Background:
The generation and functional recognition of post-translationally modified (PTM) peptides by T lymphocytes has attracted considerable interest in immunology. Disease associated antigen modification may generate novel PTM neo-peptides. These modified peptides presented by human leukocyte antigen (HLA) molecules have the potential to form excellent T cell targets. With the rapid advances in mass spectrometry, immunoproteomics studies routinely identify thousands of HLA-bound peptides from cell lines and tissue samples. However, except for S/T phosphorylation, in-depth analysis of the proportion and nature of peptides bearing one or more other PTMs has not been studied extensively.
Methodologies:
Here, we apply a mass spectrometry-based methodology to comprehensively profile peptides with PTMs bound to a variety of HLA allotypes.
Results:
Analysis of a diverse set of HLA class I immunopeptidomes revealed that methionine oxidation was the most commonly observed PTM, with deamidation of asparagine and glutamine the next most prevalent type of modification.
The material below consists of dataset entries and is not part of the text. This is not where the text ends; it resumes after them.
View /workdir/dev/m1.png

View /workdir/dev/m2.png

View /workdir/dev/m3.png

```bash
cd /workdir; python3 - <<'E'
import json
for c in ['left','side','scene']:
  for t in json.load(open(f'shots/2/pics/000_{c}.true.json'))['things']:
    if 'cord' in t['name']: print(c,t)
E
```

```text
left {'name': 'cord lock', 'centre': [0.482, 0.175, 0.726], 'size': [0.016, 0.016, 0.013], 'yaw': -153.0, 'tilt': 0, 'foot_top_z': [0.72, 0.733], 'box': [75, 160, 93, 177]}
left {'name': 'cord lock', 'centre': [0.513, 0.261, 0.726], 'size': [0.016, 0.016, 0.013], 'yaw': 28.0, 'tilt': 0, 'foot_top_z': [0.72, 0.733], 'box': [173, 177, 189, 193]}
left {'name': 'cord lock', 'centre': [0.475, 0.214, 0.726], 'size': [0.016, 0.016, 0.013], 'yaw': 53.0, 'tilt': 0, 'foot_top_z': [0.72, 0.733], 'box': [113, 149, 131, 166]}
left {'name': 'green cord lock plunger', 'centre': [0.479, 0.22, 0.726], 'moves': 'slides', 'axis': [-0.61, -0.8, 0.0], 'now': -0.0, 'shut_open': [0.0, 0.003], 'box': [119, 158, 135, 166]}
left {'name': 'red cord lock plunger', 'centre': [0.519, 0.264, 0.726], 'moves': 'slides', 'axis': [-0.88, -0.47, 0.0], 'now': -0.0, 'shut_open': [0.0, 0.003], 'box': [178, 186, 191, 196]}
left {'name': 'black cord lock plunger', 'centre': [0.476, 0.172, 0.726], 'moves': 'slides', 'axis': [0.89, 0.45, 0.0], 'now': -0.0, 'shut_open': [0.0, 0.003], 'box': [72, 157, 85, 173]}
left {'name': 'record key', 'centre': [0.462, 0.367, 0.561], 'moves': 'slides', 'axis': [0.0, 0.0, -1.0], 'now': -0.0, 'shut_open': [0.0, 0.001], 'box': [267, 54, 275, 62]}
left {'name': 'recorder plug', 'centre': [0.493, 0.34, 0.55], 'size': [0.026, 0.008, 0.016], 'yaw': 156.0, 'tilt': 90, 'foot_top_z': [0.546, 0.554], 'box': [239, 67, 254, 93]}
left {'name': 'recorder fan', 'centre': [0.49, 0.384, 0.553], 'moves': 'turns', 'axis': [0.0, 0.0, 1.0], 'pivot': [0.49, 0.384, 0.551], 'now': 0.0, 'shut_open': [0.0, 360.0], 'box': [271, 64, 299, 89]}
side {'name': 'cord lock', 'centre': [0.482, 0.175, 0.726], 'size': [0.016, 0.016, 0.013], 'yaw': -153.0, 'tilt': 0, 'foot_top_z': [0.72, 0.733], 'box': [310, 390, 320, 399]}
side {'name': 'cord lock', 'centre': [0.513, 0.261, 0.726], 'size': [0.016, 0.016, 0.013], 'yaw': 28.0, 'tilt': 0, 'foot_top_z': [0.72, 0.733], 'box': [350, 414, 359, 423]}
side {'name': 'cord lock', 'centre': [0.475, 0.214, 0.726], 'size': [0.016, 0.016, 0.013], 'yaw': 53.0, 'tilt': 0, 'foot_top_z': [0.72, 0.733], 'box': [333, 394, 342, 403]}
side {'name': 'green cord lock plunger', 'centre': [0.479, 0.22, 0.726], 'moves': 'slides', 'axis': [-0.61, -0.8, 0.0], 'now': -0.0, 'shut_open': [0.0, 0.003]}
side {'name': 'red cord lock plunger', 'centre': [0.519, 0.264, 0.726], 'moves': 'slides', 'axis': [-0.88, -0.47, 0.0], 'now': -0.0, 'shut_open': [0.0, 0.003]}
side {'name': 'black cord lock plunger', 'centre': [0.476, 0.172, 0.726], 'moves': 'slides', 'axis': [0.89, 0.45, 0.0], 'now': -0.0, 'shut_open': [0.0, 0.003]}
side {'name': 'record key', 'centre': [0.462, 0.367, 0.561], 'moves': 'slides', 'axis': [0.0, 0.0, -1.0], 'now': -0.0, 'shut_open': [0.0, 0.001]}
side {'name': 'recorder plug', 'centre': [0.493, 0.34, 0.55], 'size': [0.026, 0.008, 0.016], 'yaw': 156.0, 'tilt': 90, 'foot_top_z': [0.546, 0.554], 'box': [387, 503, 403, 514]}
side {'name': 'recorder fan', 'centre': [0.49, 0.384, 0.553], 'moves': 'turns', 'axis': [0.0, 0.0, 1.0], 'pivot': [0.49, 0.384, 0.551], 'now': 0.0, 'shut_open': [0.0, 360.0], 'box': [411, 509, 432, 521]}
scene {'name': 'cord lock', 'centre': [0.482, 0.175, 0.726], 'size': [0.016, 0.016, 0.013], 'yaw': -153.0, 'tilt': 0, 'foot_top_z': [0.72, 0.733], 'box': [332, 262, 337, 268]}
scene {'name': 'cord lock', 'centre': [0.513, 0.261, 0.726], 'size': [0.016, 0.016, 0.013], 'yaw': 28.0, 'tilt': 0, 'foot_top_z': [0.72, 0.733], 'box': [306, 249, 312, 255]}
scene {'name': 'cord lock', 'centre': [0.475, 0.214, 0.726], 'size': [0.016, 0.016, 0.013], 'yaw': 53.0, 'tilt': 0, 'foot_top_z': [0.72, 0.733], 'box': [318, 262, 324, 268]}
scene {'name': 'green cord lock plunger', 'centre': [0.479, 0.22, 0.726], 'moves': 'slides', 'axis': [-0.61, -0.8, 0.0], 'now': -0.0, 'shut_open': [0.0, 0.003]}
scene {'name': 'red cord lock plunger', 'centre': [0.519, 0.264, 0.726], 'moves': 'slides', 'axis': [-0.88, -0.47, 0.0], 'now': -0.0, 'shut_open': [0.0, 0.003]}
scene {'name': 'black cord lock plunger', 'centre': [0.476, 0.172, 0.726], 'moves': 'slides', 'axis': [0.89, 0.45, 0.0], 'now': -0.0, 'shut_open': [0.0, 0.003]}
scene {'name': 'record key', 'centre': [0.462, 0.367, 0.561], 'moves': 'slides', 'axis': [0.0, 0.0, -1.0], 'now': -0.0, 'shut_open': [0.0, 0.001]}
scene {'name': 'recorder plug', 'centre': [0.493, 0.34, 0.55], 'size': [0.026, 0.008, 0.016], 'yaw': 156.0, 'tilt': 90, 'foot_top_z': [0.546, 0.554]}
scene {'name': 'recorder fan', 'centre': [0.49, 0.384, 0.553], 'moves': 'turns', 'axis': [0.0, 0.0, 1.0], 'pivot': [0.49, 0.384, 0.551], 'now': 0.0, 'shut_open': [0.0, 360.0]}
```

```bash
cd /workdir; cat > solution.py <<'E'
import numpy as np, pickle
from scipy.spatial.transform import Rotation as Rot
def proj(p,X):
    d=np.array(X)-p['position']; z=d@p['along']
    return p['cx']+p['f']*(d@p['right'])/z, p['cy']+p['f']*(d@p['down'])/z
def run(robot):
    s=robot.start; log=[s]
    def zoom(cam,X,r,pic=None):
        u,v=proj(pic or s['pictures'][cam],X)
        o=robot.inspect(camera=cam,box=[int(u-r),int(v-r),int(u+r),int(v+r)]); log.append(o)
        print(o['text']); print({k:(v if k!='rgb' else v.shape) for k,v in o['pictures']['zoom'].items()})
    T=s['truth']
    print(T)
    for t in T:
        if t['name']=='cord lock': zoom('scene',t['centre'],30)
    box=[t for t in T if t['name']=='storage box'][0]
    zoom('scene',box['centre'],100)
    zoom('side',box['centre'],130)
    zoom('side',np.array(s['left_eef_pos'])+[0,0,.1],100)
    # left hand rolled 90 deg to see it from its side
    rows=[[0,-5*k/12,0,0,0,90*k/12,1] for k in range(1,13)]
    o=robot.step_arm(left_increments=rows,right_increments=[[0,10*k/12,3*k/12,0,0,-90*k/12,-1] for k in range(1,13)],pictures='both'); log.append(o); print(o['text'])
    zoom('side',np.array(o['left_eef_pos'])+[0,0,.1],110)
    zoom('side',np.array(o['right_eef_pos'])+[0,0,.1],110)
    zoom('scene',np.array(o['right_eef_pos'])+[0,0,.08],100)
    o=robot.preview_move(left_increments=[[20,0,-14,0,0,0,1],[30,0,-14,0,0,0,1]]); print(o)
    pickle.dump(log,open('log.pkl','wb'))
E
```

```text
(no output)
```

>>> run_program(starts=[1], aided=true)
Detailed analysis of HLA class I deamidation motifs revealed a strong prevalence of the known N-linked glycosylation motif (NX(S/T), where X is any amino acid except proline) for asparagine deamidated peptides. Notably no such motif was observed for glutamine deamidated peptides or for asparagine deamidated peptides isolated from HLA class II molecules. Subsequent blocking of PNGase activity confirmed the role of deglycosylation of NX(S/T)-bearing asparagine-deamidated peptides as a major source of HLA-bound ligands.
Conclusions:
These data indicate that the immunopeptidome is enriched for peptides derived from formerly glycosylated proteins and specifically those that have been retro-translocated from the ER and targeted for deglycosylation and degradation in the cytoplasm. The results not only highlight the link between glycosylation and asparagine deamidation but will help to train models to predict the presence of asparagine deamidated peptides in immunopeptidome, ultimately aiding novel vaccine design.